Alle E-Mail-Accounts sind bei mir notfalls auch über Web-Dienste erreichbar (Mail-App innerhalb von ownCloud/nextCloud oder Microsoft Outlook Web Access für Exchange Server), ich bin also nicht auf lokale Mail-Clients angewiesen. Ausnahme: PGP-verschlüsselte Mails. Diese kann ich wirklich nur auf den Rechnern öffnen, auf denen PGP eingerichtet ist, da auch diese Schlüssel nicht irgendwo bei mir als Backup mit herum getragen werden – die Gesamtheit aller eingerichteten Gerät dient als Backup untereinander.
Test your backup!
Ein Backup-Netzwerk zu erstellen und zu betreiben ist eine Sache. Ganz wichtig ist es in meinen Augen, dieses Netzwerk regelmäßig zu testen, denn nur so offenbaren sich Schwachstellen und der eigene Kopf bleibt kreativ, wie sich ein Problem lösen lässt. Ein Backup, das nie getestet/nicht wieder herstellbar ist, ist in meinen Augen kein Backup!
Disziplin & Motivation
Wenn das Meer, Felsen oder andere attraktive Ziele locken, mag es schwer fallen, sich all dem zu entziehen und sich vor den Bildschirm zu setzen. Arbeiten unter Palmen ist sowieso eine Illusion, denn es ist draußen einfach zu hell, um etwas auf einem Display vernünftig erkennen zu können. Es sei denn, es ist dunkel oder bewölkt – und nicht zu windig und kalt.

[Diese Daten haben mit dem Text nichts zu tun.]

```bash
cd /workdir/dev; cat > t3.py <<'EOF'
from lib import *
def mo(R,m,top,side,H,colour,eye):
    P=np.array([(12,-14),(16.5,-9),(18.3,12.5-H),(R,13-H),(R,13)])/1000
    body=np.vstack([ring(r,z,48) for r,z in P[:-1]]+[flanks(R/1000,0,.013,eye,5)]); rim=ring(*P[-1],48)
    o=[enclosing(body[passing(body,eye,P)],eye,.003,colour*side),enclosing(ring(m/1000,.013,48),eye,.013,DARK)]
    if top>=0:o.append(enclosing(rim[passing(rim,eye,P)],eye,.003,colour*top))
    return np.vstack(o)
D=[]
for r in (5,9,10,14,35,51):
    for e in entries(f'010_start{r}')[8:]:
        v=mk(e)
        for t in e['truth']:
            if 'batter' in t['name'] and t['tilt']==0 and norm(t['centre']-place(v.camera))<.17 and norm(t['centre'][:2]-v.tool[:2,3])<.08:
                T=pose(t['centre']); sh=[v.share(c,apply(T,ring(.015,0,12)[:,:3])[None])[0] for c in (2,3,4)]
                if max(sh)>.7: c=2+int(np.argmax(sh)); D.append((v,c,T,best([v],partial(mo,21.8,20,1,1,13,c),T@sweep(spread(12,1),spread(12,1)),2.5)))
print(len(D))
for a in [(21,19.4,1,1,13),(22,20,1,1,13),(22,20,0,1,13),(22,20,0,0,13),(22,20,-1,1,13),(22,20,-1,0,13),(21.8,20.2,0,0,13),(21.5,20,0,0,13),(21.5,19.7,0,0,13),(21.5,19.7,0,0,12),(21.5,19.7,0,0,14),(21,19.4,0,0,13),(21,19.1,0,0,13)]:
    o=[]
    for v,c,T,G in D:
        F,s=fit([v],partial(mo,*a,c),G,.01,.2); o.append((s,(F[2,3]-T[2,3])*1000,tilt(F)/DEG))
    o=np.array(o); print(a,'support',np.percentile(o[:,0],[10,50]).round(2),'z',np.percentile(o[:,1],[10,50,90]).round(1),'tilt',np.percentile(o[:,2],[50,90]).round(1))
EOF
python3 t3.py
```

Manchmal muss ich ganz gezielt „Nein“ sagen und mich für die Arbeit zurückziehen, Nachtschichten einlegen oder ganz schnell zwischen Arbeit und Freizeit hin und her wechseln können. Die Umgebung, Klima und Ambiente entschädigen in der Regel aber sofort und macht die „Nachteile“ gefühlt sehr klein, denn unterm Strich ist das digitale Nomadenleben für mich vor allem eines: Freiheit! Und Freiheit ist Luxus.
Wer nicht aus eigenem Antrieb und selbstständig arbeiten kann, sondern nur unter Zwang und Druck Resultate abliefert, dem empfehle ich kein digitales Nomadenleben.